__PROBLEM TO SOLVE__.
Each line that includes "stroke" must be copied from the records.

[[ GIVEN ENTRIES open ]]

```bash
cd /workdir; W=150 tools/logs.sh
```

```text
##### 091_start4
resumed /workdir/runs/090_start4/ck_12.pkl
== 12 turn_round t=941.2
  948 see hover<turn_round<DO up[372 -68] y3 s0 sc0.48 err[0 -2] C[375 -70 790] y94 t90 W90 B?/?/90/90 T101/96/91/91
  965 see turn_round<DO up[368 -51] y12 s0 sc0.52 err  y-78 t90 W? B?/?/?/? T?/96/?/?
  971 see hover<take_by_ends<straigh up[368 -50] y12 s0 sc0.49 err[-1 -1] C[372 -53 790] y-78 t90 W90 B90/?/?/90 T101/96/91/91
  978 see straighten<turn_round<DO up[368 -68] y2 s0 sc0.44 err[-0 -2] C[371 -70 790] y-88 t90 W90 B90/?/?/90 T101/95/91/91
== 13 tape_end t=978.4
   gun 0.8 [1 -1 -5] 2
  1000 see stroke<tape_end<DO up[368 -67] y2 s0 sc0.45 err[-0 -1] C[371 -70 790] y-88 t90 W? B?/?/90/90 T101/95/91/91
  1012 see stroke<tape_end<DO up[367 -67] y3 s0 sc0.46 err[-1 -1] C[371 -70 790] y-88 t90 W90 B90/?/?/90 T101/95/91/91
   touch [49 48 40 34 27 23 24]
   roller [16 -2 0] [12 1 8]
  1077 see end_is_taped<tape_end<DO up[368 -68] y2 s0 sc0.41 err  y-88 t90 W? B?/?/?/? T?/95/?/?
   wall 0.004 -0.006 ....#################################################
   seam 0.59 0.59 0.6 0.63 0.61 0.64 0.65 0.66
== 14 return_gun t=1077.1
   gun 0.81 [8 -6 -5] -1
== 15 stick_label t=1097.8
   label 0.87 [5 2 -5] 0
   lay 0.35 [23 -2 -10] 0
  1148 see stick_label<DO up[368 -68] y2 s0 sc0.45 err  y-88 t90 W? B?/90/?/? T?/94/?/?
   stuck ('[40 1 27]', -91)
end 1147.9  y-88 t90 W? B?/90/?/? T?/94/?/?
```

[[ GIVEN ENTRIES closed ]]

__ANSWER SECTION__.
  1000 see stroke<tape_end<DO up[368 -67] y2 s0 sc0.45 err[-0 -1] C[371 -70 790] y-88 t90 W? B?/?/90/90 T101/95/91/91
  1012 see stroke<tape_end<DO up[367 -67] y3 s0 sc0.46 err[-1 -1] C[371 -70 790] y-88 t90 W90 B90/?/?/90 T101/95/91/91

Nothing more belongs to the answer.